View Full Version : For the Mothers and Crones
~Macha~
March 14th, 2005, 05:40 PM
I was meditating on the whole Maiden, Mother, Crone thing last nite. I am 21 and I have a 7 month old (Vivi!!!). Having a child, does that automatically put me in the category/status of Mother, or am I still a Maiden, in that I am subject to no man? Does Motherhood come with expereince or does it just come with the birth of a child? What is y'alls opinions and experiences?
Rick
March 14th, 2005, 05:47 PM
Guess I'd have to ask... do you feel like a mother? In other words, I'm not sure that such change is marked by an event, or a date on the calendar, but rather by how you perceive the changes in yourself...
Bec_W
March 14th, 2005, 06:50 PM
Rick makes a good point. I don't think giving birth automatically makes you a mother, I also don't think that it's a pre-requisit. I know a few woman who fall into this category and don't have children.
Jenne
March 14th, 2005, 06:53 PM
ITA...it's a stage in life, not necessarily life experiences at this particular point in time, tho those tend to be your best sign of where you MIGHT be...
If that makes any sense, lol.
Rhianna813
March 14th, 2005, 07:05 PM
I think it's a little of "all of the above". Part of the Maiden-Mother-Crone division is that it does follow the natural cycle of a woman's life and honors all aspects. On a purely physical level it follows our horomonal changes related to menstruation. Maiden is either from birth or perhaps first blood. Mother is when you give birth. Crone when you stop bleeding. For many women no one ever stopped to mark these milestones or celebrate the rites of passage.

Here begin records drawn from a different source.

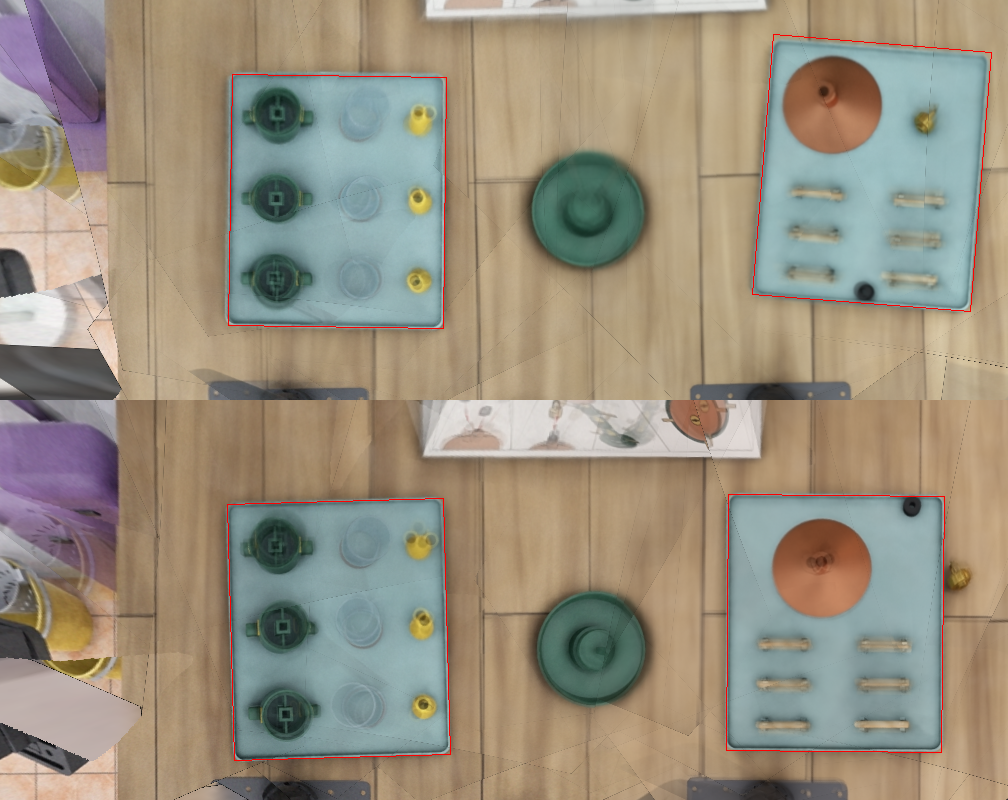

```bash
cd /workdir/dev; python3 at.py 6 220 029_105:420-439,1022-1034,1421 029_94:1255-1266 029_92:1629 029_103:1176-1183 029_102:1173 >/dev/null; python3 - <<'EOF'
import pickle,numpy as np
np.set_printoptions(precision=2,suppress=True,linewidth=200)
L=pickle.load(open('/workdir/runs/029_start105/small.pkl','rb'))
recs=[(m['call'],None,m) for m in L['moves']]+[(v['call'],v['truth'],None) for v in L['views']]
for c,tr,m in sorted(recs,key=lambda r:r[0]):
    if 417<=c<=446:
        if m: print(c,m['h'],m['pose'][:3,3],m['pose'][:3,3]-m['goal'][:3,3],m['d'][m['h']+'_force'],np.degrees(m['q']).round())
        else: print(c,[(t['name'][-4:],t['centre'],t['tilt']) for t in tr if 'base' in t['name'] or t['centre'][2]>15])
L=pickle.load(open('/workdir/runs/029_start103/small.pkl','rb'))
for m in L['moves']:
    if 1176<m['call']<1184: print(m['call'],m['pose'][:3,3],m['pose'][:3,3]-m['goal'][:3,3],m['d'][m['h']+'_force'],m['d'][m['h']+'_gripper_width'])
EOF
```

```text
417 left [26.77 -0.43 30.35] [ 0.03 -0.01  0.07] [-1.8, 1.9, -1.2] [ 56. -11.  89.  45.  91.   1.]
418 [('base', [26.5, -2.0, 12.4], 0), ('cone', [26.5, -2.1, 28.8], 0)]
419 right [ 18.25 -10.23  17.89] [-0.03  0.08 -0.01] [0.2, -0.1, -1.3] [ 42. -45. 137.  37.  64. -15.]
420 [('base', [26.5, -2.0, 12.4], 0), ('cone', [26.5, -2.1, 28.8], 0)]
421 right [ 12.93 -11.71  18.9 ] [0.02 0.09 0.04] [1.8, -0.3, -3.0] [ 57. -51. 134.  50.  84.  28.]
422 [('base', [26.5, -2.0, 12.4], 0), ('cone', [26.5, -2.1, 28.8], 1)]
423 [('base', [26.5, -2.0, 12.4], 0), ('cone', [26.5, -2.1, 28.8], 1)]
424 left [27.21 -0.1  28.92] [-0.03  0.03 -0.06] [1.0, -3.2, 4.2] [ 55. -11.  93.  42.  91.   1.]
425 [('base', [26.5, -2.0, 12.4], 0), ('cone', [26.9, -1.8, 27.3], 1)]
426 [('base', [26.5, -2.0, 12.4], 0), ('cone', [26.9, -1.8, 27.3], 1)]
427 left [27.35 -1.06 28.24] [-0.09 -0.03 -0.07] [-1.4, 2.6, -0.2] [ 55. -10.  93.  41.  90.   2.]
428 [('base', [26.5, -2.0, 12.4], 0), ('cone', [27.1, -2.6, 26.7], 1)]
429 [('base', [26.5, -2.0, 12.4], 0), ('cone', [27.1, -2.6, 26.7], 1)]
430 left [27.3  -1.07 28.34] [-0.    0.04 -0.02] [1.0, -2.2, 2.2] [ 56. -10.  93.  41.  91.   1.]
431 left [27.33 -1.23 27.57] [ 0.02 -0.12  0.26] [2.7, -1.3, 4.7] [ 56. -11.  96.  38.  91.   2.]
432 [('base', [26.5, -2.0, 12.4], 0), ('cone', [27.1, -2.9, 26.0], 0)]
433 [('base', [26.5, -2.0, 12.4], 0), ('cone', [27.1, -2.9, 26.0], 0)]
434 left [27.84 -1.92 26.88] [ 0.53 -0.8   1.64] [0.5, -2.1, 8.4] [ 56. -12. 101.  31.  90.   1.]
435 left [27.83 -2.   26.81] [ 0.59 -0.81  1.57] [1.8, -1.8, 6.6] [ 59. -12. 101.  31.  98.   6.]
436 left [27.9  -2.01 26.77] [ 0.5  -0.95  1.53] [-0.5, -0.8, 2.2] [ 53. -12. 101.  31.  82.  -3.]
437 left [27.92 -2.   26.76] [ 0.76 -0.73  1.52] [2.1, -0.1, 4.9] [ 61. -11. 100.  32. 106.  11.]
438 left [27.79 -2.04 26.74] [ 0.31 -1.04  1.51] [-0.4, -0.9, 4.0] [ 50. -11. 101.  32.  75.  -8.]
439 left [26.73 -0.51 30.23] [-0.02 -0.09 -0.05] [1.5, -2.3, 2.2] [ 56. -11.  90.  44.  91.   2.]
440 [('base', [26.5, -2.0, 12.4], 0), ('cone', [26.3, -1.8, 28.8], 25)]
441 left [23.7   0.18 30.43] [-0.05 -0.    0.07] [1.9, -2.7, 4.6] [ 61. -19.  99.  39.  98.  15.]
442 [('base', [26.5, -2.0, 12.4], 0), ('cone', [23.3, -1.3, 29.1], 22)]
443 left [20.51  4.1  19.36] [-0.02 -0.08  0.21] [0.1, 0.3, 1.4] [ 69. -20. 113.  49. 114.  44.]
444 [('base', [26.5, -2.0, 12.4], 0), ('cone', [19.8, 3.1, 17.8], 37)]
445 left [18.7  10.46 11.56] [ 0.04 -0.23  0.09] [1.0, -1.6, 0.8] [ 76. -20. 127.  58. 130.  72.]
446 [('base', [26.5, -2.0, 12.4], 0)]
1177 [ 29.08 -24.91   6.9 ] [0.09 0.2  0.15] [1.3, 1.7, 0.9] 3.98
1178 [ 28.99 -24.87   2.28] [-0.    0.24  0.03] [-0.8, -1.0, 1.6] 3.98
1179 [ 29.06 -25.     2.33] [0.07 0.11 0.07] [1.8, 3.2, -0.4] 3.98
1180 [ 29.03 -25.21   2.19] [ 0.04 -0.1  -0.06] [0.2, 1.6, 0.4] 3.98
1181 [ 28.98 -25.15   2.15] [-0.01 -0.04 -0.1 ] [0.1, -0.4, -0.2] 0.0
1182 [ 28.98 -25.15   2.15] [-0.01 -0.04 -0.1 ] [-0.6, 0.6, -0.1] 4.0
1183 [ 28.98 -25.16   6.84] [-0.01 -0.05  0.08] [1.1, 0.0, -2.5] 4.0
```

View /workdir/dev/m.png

But in reality not everyone fits the physical aspects of these, especially the Mother part. Some women may never have children or want to. Some may have them early and some late in life. I didn't have a baby until I was 35 but I felt I had transitioned into the Mother aspect before that point.
To me the Maiden aspect is using most of your energy to care for yourself, learn about yourself in the world, and grow as an individual first. The Mother aspect started to come about for me when I felt comfortable in my own skin and began to want to "mother" other aspects of my life. Not smoother them just be a caretaker. This could be a career, a home, a Coven, a marriage, or community involvment.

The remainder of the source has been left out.